Ally sounds like a broken record
Across a half year of notices about falling savings APYs, Ally has encouraged people to keep saving.
At one time, Ally was near the head of the pack with its savings rates. But the COVID-19 pandemic has stuck around, and in response—according to the bank—it has had to lower its rates, again and again. The bank has blamed the decreases on both the pandemic itself and on the Fed’s response to it. Simultaneously, the bank has promoted its savings tools. That creates a mixed message: A low savings rate suggests saving isn’t the best course of action, while savings tools suggest saving is still worthwhile.
In both the APY notice and after, Ally reminded customers they could get up to a $250 bonus for moving at least $1k from another institution into an existing Ally account.
Ally promoted its savings tools to try to make an Ally savings account still feel worth it. In May—this time in a less visually appealing email—Ally once again ascribed its rate lowering to the Fed’s response to COVID-19.
Ally reminded customers that its savings rate was still much higher than the national average. A few days later, Ally hyped one of its newer tools, Surprise Savings, which automatically transfers “unused” money from checking accounts to a savings account.
Despite continuing to drop its rate, Ally stressed that it was still helping customers “grow [their] money.” In encouraging consumers to set recurring transfers into their savings account, Ally attempted to make the account still feel valuable.

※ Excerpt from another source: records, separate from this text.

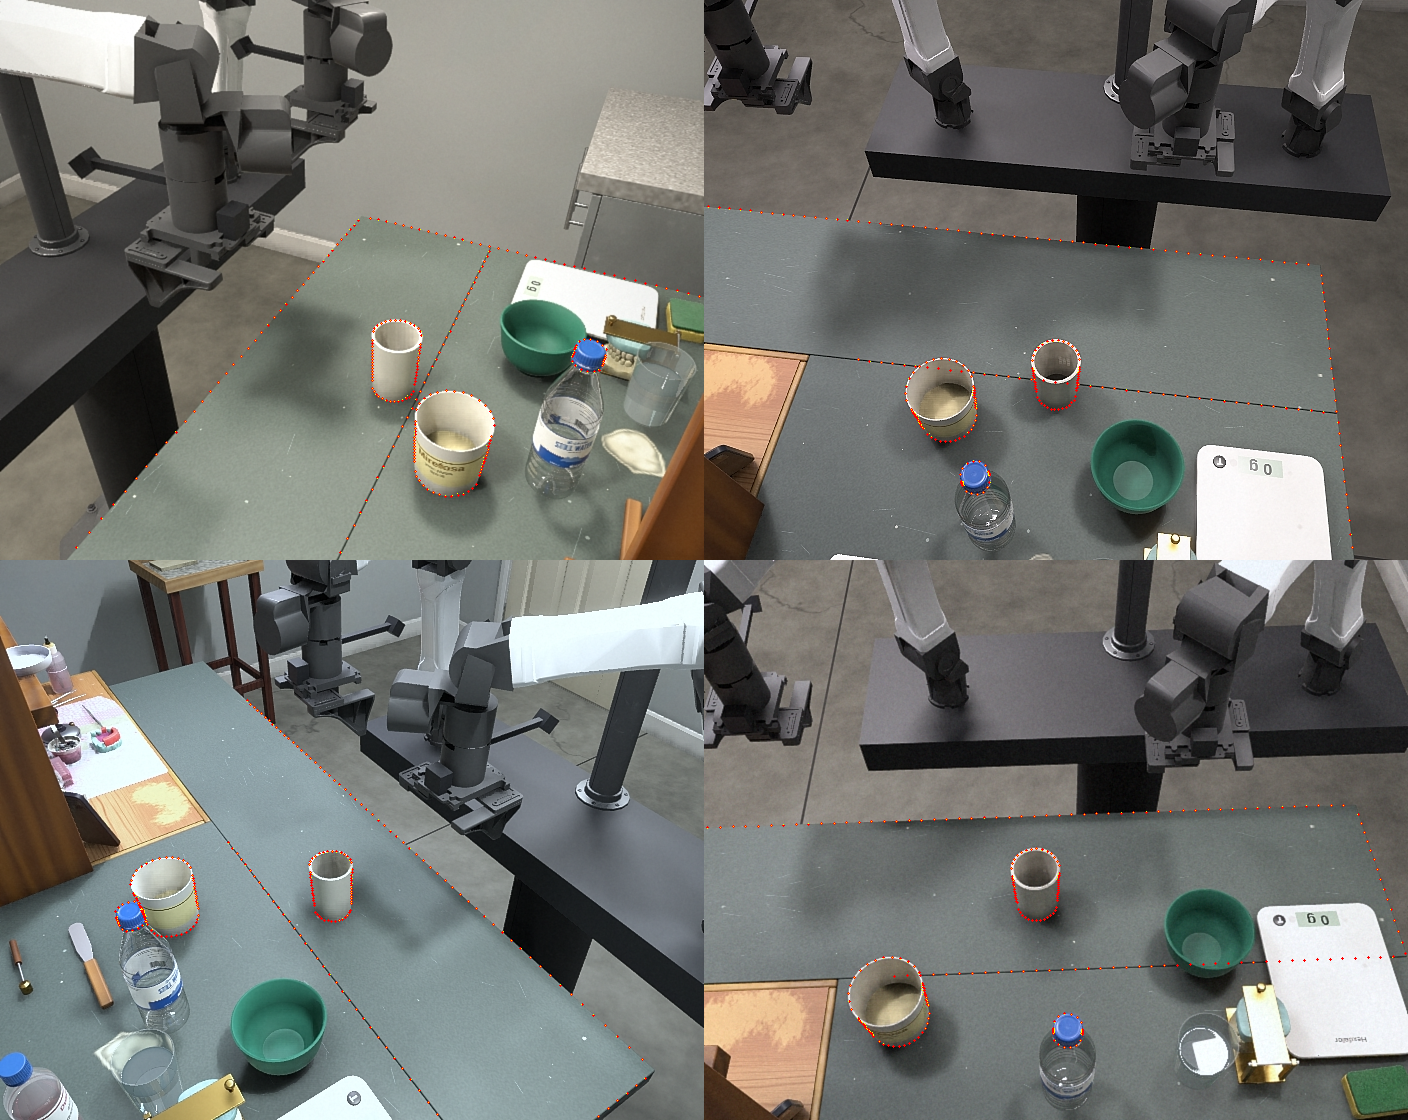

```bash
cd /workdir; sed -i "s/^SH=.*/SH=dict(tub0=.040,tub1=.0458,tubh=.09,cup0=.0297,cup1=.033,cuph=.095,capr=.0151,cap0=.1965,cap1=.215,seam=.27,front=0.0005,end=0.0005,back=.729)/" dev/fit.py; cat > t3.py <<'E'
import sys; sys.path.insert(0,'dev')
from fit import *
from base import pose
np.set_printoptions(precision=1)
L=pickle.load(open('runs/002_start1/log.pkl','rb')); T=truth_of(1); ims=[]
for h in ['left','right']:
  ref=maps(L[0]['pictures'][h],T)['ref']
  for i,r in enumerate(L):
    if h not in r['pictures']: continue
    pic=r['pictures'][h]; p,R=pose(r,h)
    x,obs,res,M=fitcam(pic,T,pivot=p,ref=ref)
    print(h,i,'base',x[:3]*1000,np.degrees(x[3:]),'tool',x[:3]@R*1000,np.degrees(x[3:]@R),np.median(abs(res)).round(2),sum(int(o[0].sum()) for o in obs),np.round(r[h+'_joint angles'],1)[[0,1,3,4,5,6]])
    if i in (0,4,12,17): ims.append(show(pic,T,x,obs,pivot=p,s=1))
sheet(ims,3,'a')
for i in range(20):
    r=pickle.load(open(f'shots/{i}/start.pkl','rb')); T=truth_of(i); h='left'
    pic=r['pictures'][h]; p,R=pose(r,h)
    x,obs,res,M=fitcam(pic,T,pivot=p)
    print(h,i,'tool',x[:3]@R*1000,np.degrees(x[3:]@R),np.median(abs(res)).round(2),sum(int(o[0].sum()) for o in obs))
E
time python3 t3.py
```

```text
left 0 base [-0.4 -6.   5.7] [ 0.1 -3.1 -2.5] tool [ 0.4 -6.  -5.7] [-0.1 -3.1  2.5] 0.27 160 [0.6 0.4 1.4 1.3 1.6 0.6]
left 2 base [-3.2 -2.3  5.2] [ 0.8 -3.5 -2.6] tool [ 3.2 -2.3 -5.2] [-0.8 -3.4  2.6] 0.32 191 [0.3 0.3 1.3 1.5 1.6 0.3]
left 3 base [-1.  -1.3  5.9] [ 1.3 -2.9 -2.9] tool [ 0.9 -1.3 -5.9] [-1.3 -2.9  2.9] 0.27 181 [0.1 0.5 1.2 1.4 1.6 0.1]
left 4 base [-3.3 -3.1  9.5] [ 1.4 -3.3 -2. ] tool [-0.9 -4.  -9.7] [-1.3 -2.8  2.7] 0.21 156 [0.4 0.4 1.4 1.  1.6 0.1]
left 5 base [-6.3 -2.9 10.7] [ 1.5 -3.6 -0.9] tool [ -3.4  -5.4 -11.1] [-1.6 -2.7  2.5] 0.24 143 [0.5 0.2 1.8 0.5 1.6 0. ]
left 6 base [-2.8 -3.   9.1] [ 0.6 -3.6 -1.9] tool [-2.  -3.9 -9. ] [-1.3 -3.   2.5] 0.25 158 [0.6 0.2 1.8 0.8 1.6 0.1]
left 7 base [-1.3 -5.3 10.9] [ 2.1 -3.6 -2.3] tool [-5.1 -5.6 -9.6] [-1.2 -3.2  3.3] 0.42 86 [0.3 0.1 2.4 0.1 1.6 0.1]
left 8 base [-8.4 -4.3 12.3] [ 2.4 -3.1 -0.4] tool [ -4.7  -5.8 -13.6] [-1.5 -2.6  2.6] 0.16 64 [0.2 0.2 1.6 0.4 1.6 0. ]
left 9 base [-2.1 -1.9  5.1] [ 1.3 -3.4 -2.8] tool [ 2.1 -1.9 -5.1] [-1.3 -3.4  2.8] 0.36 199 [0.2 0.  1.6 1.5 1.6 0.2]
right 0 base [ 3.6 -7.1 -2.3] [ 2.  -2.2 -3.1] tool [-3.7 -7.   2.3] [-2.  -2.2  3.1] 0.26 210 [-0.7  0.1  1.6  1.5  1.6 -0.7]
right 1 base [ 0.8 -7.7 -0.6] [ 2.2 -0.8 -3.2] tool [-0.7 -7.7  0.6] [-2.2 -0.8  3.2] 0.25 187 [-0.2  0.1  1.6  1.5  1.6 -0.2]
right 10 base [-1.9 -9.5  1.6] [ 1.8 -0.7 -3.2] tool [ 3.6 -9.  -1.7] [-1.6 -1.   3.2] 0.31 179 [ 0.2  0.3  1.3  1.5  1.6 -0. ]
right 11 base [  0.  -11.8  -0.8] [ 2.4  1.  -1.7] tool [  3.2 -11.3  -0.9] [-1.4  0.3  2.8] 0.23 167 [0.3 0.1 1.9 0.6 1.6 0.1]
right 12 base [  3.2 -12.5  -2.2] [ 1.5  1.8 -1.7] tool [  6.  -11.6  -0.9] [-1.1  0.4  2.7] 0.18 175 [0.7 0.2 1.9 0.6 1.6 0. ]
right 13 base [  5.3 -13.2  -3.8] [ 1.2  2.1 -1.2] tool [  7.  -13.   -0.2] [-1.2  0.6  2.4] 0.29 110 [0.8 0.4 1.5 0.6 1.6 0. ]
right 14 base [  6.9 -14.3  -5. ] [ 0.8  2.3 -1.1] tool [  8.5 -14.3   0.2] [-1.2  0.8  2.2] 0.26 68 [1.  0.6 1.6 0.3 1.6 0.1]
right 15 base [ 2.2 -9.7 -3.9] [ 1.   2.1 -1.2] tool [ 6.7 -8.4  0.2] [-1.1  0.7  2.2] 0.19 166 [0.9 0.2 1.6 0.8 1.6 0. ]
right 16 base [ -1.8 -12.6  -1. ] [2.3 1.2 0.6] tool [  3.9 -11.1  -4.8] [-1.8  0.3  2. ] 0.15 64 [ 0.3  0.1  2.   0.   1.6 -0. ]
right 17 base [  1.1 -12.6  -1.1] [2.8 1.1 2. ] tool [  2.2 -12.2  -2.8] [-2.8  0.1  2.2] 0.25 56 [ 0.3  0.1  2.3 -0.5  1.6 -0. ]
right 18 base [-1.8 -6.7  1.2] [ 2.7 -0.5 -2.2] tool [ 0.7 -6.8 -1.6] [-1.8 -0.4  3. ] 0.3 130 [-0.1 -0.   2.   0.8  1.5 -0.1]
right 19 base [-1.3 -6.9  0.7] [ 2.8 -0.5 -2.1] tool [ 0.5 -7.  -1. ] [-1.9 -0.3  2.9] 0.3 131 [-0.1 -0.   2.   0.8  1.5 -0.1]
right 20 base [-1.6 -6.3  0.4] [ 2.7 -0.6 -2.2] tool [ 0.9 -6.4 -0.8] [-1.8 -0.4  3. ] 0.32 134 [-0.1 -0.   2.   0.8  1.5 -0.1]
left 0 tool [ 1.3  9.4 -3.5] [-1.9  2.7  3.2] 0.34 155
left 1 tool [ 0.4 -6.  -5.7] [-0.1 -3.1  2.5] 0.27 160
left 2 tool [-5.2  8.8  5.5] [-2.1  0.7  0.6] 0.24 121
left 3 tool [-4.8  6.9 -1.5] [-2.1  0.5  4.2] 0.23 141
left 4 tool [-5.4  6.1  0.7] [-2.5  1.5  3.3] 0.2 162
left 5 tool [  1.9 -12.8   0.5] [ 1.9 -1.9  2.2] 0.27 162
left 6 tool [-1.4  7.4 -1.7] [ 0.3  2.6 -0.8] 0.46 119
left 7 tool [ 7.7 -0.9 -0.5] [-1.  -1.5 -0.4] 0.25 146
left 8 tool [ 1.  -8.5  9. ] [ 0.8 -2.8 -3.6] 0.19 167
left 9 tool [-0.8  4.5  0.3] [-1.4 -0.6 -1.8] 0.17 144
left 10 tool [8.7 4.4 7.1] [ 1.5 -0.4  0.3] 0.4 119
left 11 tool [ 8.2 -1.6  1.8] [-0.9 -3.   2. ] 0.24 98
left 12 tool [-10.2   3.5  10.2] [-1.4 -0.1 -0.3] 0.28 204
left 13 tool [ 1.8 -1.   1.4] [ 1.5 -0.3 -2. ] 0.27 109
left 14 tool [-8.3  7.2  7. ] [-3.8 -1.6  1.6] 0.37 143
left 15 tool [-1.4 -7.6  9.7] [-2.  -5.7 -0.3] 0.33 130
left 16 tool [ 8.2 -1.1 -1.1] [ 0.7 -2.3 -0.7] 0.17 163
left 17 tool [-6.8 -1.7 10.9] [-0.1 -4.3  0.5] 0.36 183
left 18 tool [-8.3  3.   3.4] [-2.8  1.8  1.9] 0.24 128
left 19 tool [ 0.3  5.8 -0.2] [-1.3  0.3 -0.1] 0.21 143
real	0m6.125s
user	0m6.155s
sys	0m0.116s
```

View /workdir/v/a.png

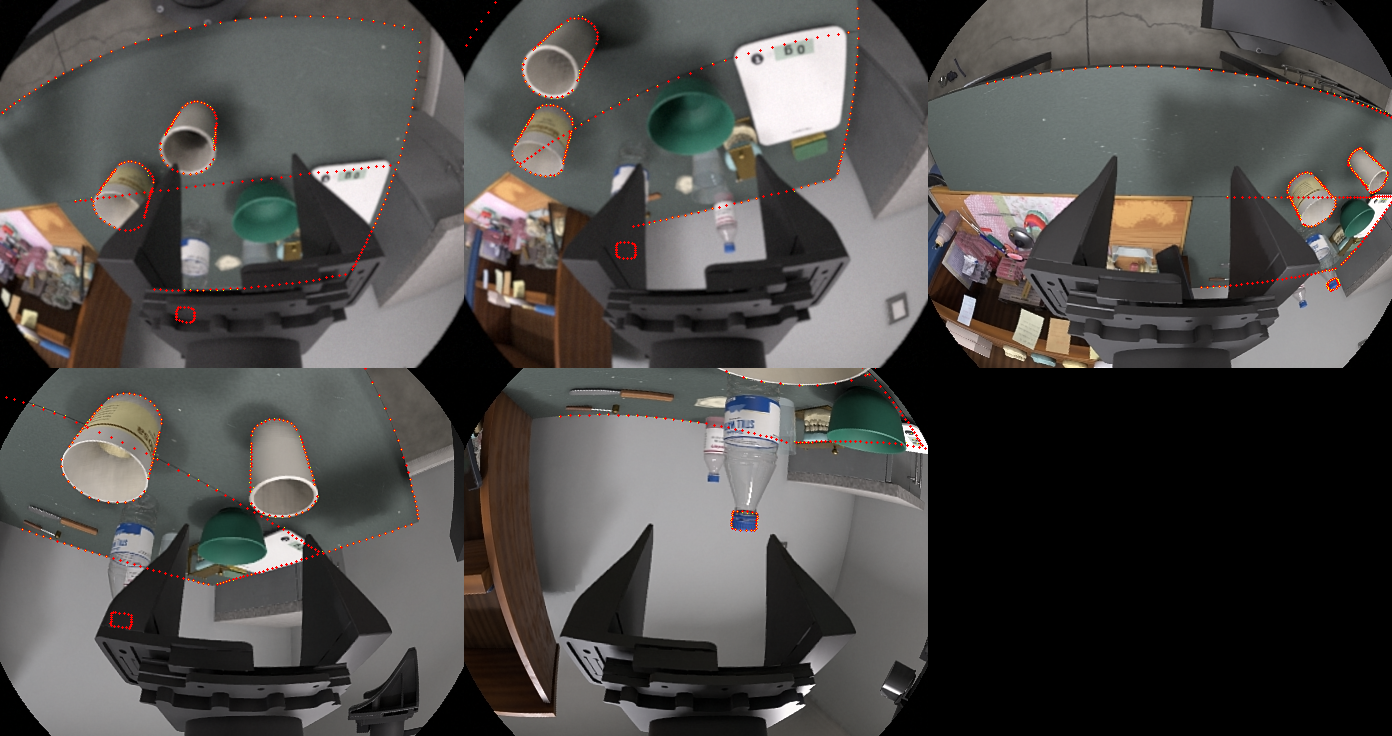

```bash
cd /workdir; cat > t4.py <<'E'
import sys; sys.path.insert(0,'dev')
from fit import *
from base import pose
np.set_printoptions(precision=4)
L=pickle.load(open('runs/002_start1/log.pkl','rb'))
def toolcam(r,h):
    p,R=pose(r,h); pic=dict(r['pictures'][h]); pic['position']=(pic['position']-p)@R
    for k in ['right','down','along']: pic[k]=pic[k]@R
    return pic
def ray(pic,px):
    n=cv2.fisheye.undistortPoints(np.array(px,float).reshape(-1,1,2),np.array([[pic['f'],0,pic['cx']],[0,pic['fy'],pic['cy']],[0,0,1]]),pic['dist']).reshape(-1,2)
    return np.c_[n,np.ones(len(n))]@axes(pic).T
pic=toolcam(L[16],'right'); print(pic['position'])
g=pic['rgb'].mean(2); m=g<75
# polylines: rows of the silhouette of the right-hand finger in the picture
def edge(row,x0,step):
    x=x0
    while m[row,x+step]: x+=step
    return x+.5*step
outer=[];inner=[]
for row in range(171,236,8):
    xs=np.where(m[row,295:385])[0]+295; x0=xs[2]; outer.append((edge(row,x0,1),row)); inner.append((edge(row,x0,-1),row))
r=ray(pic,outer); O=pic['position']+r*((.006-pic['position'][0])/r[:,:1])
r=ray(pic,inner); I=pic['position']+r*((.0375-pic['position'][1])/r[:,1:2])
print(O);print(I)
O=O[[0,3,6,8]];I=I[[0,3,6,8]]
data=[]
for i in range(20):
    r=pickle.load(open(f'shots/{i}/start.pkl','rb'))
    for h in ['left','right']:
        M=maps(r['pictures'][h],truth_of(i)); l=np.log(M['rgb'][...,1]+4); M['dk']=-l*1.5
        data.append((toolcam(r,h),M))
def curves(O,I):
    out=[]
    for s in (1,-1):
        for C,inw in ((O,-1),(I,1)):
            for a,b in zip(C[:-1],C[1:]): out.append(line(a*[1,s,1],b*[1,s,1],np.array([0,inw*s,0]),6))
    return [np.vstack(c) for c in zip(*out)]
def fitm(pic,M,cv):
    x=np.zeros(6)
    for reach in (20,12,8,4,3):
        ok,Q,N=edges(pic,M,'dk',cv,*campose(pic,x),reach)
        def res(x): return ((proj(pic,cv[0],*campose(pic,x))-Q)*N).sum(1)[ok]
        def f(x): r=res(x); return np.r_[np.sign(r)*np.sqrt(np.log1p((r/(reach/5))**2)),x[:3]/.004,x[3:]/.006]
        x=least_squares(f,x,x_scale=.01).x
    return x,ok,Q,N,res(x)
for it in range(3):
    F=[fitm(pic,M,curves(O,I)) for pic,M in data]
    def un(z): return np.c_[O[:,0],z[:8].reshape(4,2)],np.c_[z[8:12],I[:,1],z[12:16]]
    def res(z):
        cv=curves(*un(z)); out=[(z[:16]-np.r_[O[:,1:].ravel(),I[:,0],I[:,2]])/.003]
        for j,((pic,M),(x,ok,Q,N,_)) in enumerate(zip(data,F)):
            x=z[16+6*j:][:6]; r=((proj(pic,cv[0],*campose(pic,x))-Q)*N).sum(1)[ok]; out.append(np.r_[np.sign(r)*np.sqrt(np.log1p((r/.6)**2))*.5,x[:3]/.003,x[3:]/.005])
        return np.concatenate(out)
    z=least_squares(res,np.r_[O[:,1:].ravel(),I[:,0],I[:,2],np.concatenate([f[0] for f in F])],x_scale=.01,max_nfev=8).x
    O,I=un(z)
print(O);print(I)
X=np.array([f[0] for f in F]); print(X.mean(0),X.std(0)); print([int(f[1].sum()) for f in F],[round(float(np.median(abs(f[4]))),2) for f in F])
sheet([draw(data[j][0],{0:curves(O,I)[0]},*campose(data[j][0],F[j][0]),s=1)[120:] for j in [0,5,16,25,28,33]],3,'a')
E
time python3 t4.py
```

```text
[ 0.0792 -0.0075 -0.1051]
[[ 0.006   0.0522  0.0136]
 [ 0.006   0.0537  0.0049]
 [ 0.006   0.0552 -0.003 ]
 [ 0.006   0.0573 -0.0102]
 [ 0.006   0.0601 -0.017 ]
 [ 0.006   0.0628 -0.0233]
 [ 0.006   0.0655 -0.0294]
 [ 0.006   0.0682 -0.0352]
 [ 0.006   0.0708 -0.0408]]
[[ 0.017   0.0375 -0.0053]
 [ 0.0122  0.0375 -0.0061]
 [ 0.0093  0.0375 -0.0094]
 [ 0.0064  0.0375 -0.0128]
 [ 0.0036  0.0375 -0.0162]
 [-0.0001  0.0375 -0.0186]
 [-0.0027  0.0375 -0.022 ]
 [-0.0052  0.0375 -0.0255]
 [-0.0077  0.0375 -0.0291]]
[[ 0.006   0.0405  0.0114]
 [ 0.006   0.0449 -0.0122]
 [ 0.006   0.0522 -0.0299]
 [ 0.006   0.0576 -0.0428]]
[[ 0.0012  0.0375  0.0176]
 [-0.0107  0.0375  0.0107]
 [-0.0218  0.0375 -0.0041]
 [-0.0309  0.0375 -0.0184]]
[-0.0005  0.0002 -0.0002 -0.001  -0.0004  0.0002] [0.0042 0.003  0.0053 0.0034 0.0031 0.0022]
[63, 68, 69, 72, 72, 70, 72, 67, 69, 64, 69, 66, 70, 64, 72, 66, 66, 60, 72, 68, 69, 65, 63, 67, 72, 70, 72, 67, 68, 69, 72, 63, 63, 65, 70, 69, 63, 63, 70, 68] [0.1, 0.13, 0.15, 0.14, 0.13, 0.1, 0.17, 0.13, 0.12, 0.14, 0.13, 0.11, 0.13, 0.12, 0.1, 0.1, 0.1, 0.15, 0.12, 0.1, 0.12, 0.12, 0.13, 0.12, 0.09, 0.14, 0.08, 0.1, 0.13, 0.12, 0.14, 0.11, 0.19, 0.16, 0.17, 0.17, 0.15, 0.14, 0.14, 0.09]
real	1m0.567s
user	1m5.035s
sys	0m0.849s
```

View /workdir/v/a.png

In its August notice, Ally linked to educational resources and, in other messages, shifted the focus away from savings. Ally skipped the post-notice promo email in August. Instead, much of its email that month and into September was about other low rates—namely, mortgage rates.
Ally’s messages continue to be contradictory.
What we think
Ally is trying to strike a balance: On the one hand, in letting consumers know savings rates are continuing to decrease, Ally is making its savings accounts less useful. On the other hand, by showcasing savings features and tools, Ally is still trying to demonstrate their utility.
But there was an important, though subtle, change in September: Ally’s first recommendation was about investing, not saving. It’s a savvy strategy to keep people’s money in the bank’s products while steering it away from savings accounts. And the advice makes Ally out to be a benevolent brand.